They look very interesting. Especially how they can series up to 72V. The prices make me a little concerned on quality. I would ask where or how they work at -13F for sure. I don't use ANY lithium that doesn't have a built in heater. Charge at Cold ( -20C) even slowly will destroy them after the next cycle.
Cold temperature charging fatigues all battery cells, this is not an issue inherent to "Lithium" cells. However, each battery chemistry is more or less effected than others; NMC cells for example are quickly and severely damaged, these are the batteries that run most EV drive-trains, cheap and very high energy density. LFP and AGM are both much more stable and fatigue much less by deep cold charging. The big questions to ask in setting up a system though: How cold? How many Amps is the charging going to be in that cold? How cold is it during charging? (when talking renewables/solar this is important consideration)
How cold?
It is easy to assume the outside temperature is the same as the battery temperature and base things on that, however that is truly worst case scenario. In Tesla vehicles, for example, the 12V battery is located up front, under the frunk liner near the front-wheel electric motor and top of the main traction battery pack (Model S and X); this location actually never gets as cold as the outside temperatures (unless vehicle is totally discharged and left in extreme cold) because the main traction pack is being heated all the time to protect the cells (NMC style, WAY more sensitive to cold), some of this heat is radiated into the surrounding space.
Another example is the Sprinter-chassis campers, the Aux/House battery is located in the engine bay, during driving (when they charge) the engine is running and warming that bay up quite a bit.
In a boat, the battery room may be located near a generator room or engine room, these generate heat, the battery room itself may also be insulated from the outside temperatures and low enough in the boats hull to be warmed by the sea-water it is floating in.
My point is: unless you are planning to install the battery in an open-environment analyze the temperature extremes based on its installation location conditions and not the climate conditions (to a point).
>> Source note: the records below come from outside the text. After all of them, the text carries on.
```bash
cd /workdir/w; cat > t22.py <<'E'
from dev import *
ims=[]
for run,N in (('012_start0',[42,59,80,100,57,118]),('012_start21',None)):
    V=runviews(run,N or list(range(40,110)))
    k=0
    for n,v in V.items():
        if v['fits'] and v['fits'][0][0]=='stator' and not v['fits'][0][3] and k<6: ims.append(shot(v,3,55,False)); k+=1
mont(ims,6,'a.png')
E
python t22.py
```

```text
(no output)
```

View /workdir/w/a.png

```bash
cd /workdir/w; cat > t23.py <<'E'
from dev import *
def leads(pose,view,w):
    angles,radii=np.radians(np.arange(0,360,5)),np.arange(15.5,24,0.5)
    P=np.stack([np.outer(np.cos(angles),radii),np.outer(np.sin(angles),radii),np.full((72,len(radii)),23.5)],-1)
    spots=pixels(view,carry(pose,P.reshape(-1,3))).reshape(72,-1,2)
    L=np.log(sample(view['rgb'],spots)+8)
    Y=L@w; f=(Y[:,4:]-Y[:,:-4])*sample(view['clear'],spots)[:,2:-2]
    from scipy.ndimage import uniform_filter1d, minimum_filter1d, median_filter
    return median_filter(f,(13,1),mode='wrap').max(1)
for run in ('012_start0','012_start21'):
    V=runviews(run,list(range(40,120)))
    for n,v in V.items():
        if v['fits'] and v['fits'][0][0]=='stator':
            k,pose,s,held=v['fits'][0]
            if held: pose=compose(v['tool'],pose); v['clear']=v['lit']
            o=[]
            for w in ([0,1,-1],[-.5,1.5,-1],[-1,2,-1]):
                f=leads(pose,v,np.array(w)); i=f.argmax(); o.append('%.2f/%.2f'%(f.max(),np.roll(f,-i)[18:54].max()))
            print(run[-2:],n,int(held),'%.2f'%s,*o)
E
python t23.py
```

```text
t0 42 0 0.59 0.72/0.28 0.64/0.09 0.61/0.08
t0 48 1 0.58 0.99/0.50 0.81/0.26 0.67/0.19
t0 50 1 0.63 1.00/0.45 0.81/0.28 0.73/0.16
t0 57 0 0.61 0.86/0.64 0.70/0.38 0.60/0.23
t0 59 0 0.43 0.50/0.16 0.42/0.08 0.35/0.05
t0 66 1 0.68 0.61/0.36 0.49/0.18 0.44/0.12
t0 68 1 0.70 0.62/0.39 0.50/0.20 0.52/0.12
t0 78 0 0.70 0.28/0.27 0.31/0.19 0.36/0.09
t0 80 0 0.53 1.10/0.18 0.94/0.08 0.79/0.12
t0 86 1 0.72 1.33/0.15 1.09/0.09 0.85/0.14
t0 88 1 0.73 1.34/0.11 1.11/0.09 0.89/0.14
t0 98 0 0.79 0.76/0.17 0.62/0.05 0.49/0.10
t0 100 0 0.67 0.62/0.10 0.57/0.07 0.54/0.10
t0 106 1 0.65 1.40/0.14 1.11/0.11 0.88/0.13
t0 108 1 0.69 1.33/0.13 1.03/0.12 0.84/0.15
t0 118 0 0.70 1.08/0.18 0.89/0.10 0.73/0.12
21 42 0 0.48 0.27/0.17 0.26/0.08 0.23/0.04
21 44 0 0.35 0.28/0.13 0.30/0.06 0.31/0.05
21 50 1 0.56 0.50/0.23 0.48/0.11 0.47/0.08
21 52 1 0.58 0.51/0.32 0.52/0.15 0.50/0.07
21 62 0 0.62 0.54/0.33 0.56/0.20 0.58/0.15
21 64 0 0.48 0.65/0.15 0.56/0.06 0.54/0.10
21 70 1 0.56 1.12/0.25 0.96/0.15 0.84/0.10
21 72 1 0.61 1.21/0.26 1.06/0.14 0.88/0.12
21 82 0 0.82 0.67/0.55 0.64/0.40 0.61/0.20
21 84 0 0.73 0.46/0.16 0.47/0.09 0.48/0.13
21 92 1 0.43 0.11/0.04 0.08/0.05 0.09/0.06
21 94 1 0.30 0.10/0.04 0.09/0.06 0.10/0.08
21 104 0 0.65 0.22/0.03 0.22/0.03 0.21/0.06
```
Ohmmu does "deep cold" testing at -30C (-22 F) to -20C (-4 F). These tests are done in-house, the batteries (or cells alone) are put into a Thermotron unit which brings the unit to temperature and holds it there for weeks while the battery is cycled, it is charged and discharged in sequence back and forth. After several weeks in the cold cycling the battery is brought back to 25C (room-temp) and then cycled to assess capacity degradation caused by the deep-cold cycling. While losses DO occur (the total capacity will decrease) it is in line with or better than (less loss) an AGM battery in the same test conditions. Like I said, all batteries lose capacity in these situations, the questions are "how much?" and then assess how much is acceptable to the application and conditions.
How many Amps?
The thing that fatigues batteries the most in the deep cold is charging, discharging is really not an issue, it is effected (cranking Amps drops) but the act of discharging during cold temperatures doesn't fatigue the battery in and of itself, that is from charging. Charging, throughout a batteries life, is one of the most important things we can do to retain battery health. Charging is what fatigues (damages) a battery and reduces its capacity. How fast do you charge, What voltage do you charge up to and what conditions are you charging in; these are all critical. Charging at high-speeds fatigues a battery, just like charging at deep-cold, charging at high-speeds in the deep-cold of course is a double-whammy and really destroys a battery FAST (why a Tesla Supercharging station will first heat the battery if needed before pushing big amperage). In the deep-cold, of course, one would want to charge at low rates to further protect from battery fatigue. "low rates" of course is subjective and completely relative to the battery capacity, a very large battery capacity can handle a lot more charging current. My recommendation is that if charging is to occur below 32F then the current should be less than 20% (30A for a 150Ah) of the capacity and as the temperature of the battery drops that current limit also drops. at 20F I'd recommend keeping it below 10% (15A for 150Ah) of the capacity, below 0F I'd stay below 5% (7.5A of 150Ah) of capacity, below -10F 1% (1.5A of 150Ah) should be the limit.
How cold during charging?
So, with solar energy charging one must consider when that charging will happen. Is this current coming to the batteries at "over-night low" temperatures or when the sun is out and shining and warming everything up? Obviously, it is the latter and this is in our favor because it means the battery cells will be operating at a warmer temperature during this type of charging, which is always a good thing!
OK, I spilled a lot of info here, hope it is helpful to someone out there!